Standardized testing leads to student stress
The stakes are high at the school when it comes to standardized testing. According to the 2016 rankings by U.S. News, Washington-Lee is ranked 17th in the state and was awarded the gold medal for being one of the best high schools in the country. Teachers and administrators have high expectations for their students to uphold if not improve these statistics.
There is a lot of pressure for students to do well on high-stakes standardized testing in order for the school to succeed, and students are overwhelmed. “I really don’t like the standardized testing that we take for the state, ” sophomore Frida Moya said. “I have to spend so much of my time studying and I get really stressed out. If I mess up it’s basically over for me, because [the tests] are worth so much of my grade.”
Moya is one of the thousands of people who feel that standardized testing is stressful. A survey from 2015 reported that 76 percent of psychologists from New York’s more than 600 school districts claim that state tests caused more anxiety than local tests. 80 percent of students opted out of taking standardized tests in New York the same year.

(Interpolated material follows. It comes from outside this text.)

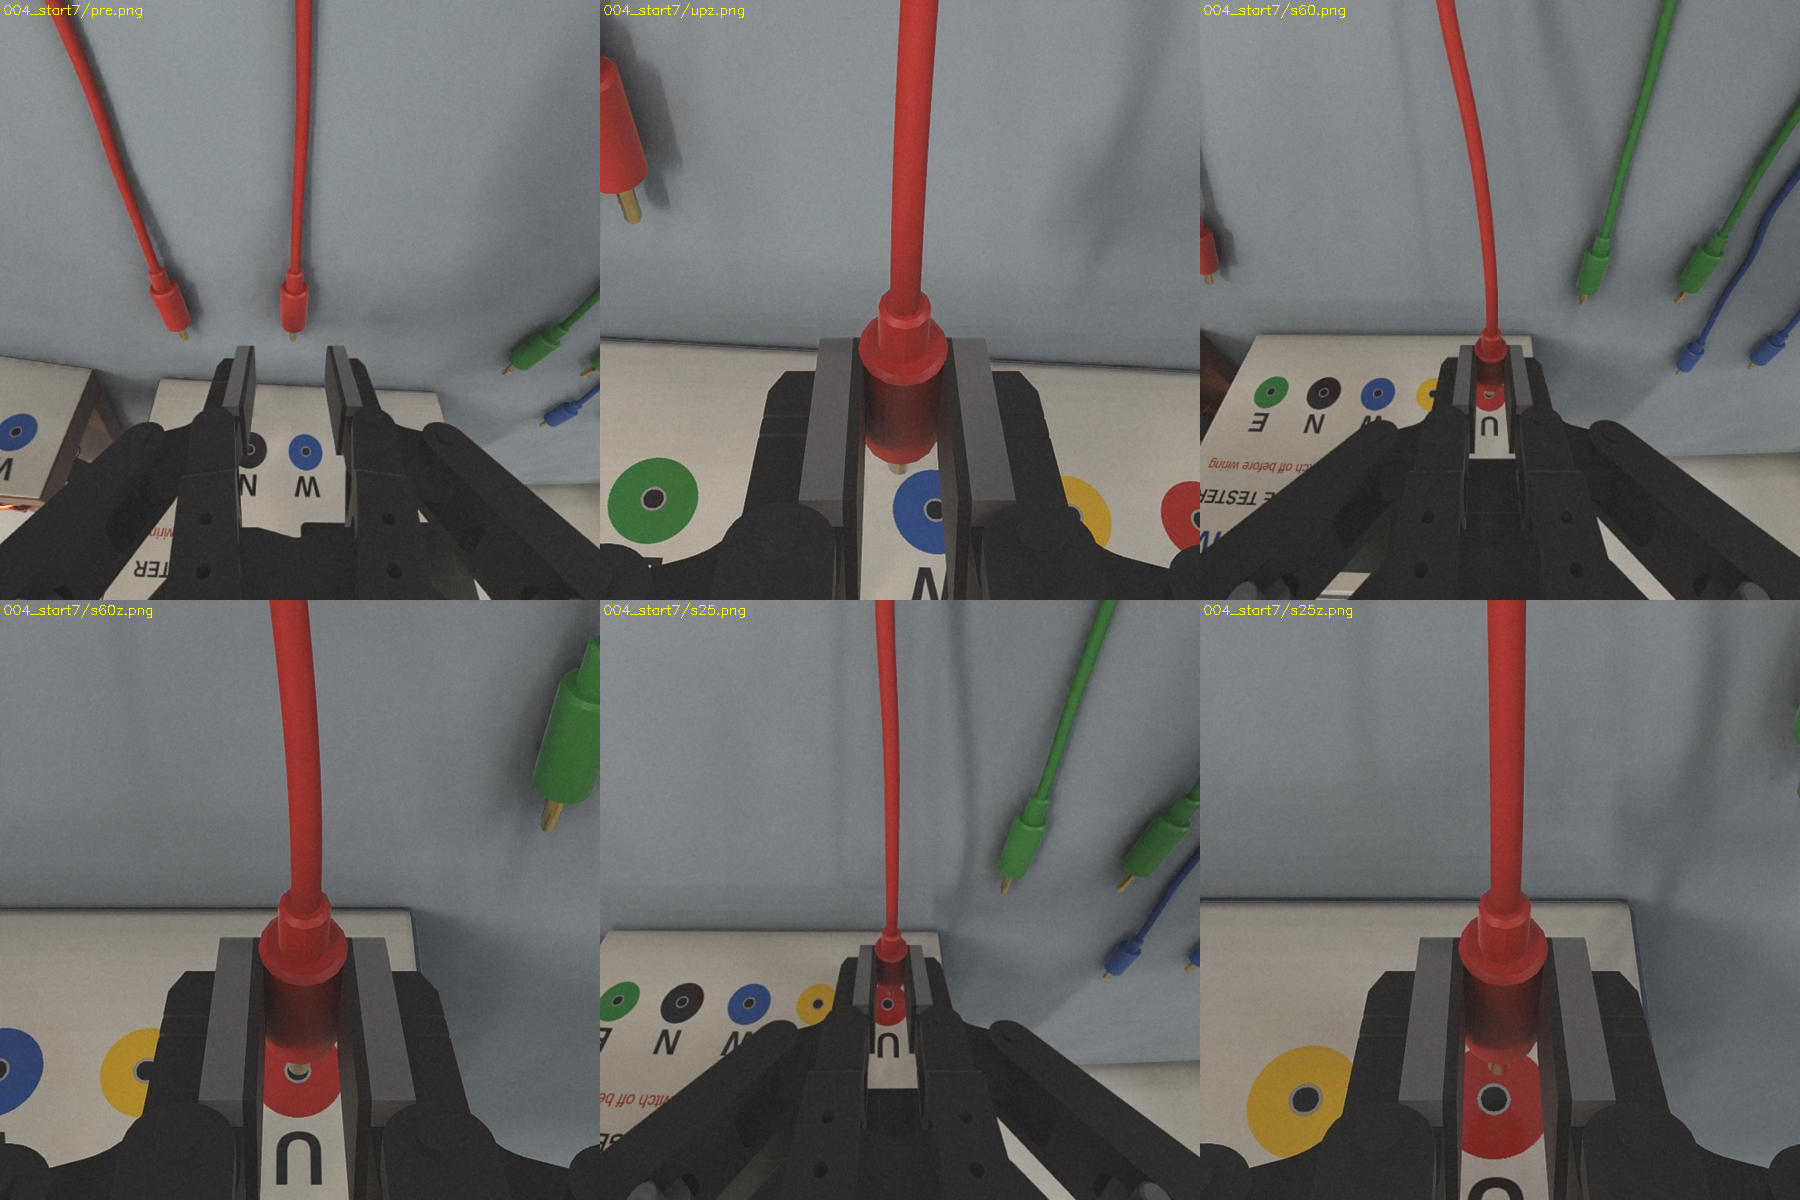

After seeing New York’s resistance that year, Virginia, particularly Northern Virginia, made efforts to reduce the number of standardized tests. Even with all the attention drawn to this issue little action has been taken. In fact, the amount and intensity of standardized testing has increased over the years. Not only are students expected to take these difficult tests, but they are expected to do well on them too. With most students at our school being in advanced, IB, and AP classes, this can be a lot to juggle.
Junior Ritavash Chowdhury is a full IB student who came to the school through the lottery system. Chowdhury finds it difficult to balance the four to five hours of IB homework he gets and the two sports he plays with the large amounts of studying that come with standardized testing. He often finds himself staying up until two or three o’clock in the morning trying to get everything done. “[Standardized testing] causes immense stress to the student,” Ritavash said. “It just makes them overwork and over study, and fries [the student’s] brains.”
Standardized testing has been criticized by many educators and students over the years. Many argue results shown from standardized tests are not anything that couldn’t be shown from finals, homework and classwork.
Gavin Morgan, another junior at the school, takes IB and AP classes. He feels that the added pressure from standardized testing is unnecessary since students have finals. “Honestly, AP and IB tests are a pain, and only really matter if you’re trying to get the college credit, but it’s worth doing, the standardized tests are easy,” Morgan explains. “You need them to pass the class, but there’s not point in having them if you already have finals and everything that shows that you’re well versed in the class.”
Research has shown that standardized testing encourages and increases memorization rather than learning. “What [standardized testing] can measure and count are isolated skills, specific facts and functions, the least interesting and least significant aspects of learning,” Alfie Kohn said in his book The Case Against Standardized Testing.
Overall, students feel that standardized testing isn’t doing them much, if any good. They think that there are several other ways to measure how well they are doing in school and that the stress these tests provide could easily be avoided by eliminating them altogether. “Those tests do nothing but force us to memorize things that we may not use,” senior Tony Auguste said. “We should be learning more about things that we will use in everyday life.”